Grif eyed him, his gaze shooting over the jeans and T-shirt and black biker boots he’d taken to wearing whenever he wasn’t in uniform. Which was now permanent.  Goddammit.

“Hey,” Grif said. “We’re on our way to our mother’s birthday party. It wouldn’t kill you to put some effort into your clothing choices.”

“Pfft. Mama doesn’t need me in church clothes to know I love her.” He smiled at his brother. “She knows.”

“Plus, now we stink. I hope you’re happy.”

Happy? That was debatable. But Reid didn’t put too much stock into that word. What the hell did that even mean? Are you happy? When? Right now? Putting out this fire, doing some good, yeah, that made him happy. Washing out of the Army, sitting around their hometown trying to figure out what the hell he’d do with his life?

Not so much.

Sirens wailed and two fire trucks and an ambulance screamed up the long drive of the property. Maggie—Mags—his cousin on his mom’s side and the sheriff of Canyon Ridge, trailed behind, her cruiser kicking up dust as she hauled ass.

“Well, they’re a little late,” Grif cracked.

“Yeah, but they’ll have to hose this shit down. Douse any hot spots.”

Jonah and Britt disappeared. Most likely they’d gone out the emergency exit at the other end of the hallway. Grif and Reid backed up, made room for the firefighters, then slipped out the door behind them. Maggie hopped out of her cruiser, slammed the door and—ooohhh-eeee—when his cousin got mad, look out.

“She’s pissed,” Grif said.

Really? Hadn’t noticed. “Yep.”

Mags rounded the front of her cruiser, her uniform pants and shirt sporting more than a few wrinkles. Being the sheriff meant working Saturdays. And any other damned day if required.
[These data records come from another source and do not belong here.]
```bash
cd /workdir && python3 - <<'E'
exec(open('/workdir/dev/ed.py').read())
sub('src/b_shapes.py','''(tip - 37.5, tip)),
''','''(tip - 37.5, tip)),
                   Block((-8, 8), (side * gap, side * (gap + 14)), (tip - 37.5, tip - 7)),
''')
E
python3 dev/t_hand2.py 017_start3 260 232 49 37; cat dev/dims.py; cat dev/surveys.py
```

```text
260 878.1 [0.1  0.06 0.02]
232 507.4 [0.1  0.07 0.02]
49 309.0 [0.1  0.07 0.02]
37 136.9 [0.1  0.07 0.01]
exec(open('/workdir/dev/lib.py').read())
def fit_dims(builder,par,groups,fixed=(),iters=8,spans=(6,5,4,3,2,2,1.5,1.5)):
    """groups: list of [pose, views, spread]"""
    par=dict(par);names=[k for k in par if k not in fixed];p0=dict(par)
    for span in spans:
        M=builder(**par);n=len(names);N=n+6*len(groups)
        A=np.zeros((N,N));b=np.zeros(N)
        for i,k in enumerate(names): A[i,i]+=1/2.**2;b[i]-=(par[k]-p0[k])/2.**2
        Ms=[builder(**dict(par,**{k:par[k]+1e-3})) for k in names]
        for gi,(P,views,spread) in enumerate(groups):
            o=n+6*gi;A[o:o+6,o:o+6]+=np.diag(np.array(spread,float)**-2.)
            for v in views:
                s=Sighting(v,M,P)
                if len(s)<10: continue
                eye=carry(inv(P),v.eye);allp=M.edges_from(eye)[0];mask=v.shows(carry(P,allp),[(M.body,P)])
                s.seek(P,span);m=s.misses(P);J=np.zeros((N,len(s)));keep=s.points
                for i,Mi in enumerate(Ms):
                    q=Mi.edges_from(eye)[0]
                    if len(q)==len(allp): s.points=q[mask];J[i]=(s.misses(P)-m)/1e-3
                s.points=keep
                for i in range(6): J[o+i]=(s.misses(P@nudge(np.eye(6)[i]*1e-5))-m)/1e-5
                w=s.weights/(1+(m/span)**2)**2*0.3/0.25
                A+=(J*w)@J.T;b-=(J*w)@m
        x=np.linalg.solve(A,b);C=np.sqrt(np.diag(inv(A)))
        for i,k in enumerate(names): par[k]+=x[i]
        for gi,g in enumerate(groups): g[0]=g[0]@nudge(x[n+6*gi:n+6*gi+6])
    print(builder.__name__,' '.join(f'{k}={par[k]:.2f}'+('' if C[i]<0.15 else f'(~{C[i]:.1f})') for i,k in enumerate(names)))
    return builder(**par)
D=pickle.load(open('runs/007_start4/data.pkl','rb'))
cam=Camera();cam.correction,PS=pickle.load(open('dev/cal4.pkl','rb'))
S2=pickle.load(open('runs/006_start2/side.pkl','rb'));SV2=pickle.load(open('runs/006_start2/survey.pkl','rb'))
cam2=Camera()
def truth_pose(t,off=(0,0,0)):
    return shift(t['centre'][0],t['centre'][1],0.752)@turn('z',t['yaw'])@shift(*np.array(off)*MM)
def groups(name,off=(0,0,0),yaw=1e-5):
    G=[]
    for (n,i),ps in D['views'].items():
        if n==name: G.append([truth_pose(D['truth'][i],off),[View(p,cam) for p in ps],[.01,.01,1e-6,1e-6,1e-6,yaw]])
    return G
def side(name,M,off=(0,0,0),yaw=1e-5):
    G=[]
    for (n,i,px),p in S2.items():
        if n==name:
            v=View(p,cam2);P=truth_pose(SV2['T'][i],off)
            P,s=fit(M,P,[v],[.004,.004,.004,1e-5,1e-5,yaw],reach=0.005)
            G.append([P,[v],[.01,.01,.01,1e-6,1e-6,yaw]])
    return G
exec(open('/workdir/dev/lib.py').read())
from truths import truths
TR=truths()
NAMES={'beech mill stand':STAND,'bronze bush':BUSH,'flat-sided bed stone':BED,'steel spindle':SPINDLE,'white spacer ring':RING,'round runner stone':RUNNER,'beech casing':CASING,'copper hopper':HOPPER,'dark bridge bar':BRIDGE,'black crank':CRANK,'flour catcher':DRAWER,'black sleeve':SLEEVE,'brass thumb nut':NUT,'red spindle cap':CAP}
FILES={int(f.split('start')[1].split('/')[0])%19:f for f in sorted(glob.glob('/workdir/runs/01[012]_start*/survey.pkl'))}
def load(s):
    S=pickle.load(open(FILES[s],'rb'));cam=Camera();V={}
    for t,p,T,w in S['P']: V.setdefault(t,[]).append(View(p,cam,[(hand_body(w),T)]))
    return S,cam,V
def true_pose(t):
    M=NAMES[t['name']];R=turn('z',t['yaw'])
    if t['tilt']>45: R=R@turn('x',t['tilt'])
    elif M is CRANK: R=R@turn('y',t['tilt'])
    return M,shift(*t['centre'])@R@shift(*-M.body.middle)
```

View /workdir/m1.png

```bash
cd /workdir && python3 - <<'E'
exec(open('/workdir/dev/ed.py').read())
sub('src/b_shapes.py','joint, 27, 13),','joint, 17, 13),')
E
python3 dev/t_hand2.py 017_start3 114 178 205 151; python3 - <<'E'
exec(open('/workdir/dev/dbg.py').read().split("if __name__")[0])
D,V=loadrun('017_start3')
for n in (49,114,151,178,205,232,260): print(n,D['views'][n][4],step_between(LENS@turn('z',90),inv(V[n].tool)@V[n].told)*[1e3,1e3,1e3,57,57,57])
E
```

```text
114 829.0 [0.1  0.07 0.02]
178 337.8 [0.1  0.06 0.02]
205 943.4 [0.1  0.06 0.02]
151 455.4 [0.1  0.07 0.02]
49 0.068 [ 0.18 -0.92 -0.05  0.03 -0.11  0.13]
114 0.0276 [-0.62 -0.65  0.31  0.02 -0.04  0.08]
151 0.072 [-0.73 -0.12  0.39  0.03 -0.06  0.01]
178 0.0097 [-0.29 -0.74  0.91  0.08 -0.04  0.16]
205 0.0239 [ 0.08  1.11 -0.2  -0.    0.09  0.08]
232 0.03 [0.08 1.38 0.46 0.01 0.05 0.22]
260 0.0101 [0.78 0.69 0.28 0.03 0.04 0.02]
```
She faced them down, eyeballing each of them. “What the hell happened?”

“No idea,” Grif said. “We were on our way to Mom’s party and saw the smoke. Stopped to check it out. The desk and part of the carpet were burning when we pulled up.”

Mags glanced at the building, the broken window, and the firefighters now hosing the place down.

“Window’s broken,” Reid said.

“I see that. Did you see anything on the floor? An accelerant of some kind?”

They both shook their heads. “But,” Reid said, “I was focused on the fire. And Grif’s clothes getting trashed.”

“Oh, fuck you,” Grif said.

Mags rolled her eyes. “Don’t start. Did you see anything else?”

“Shit,” Reid said.

“What?”

He turned to Grif. “Remember the vehicle tearing out of the drive?”

Mags cocked her head. “What vehicle? Did you recognize it?”

Reid thought back, pictured it in his mind. Too much dust to recognize the make and model. Based on the height, probably a car or one of those midget SUVs. “Could’ve been a car, or maybe a small SUV.”

His cousin stared up at the building, shook her head. “I hate this place. Nothing but a pain in the butt since they broke ground. Now we’re wasting emergency resources on it. Damned thing is slowly sinking us.”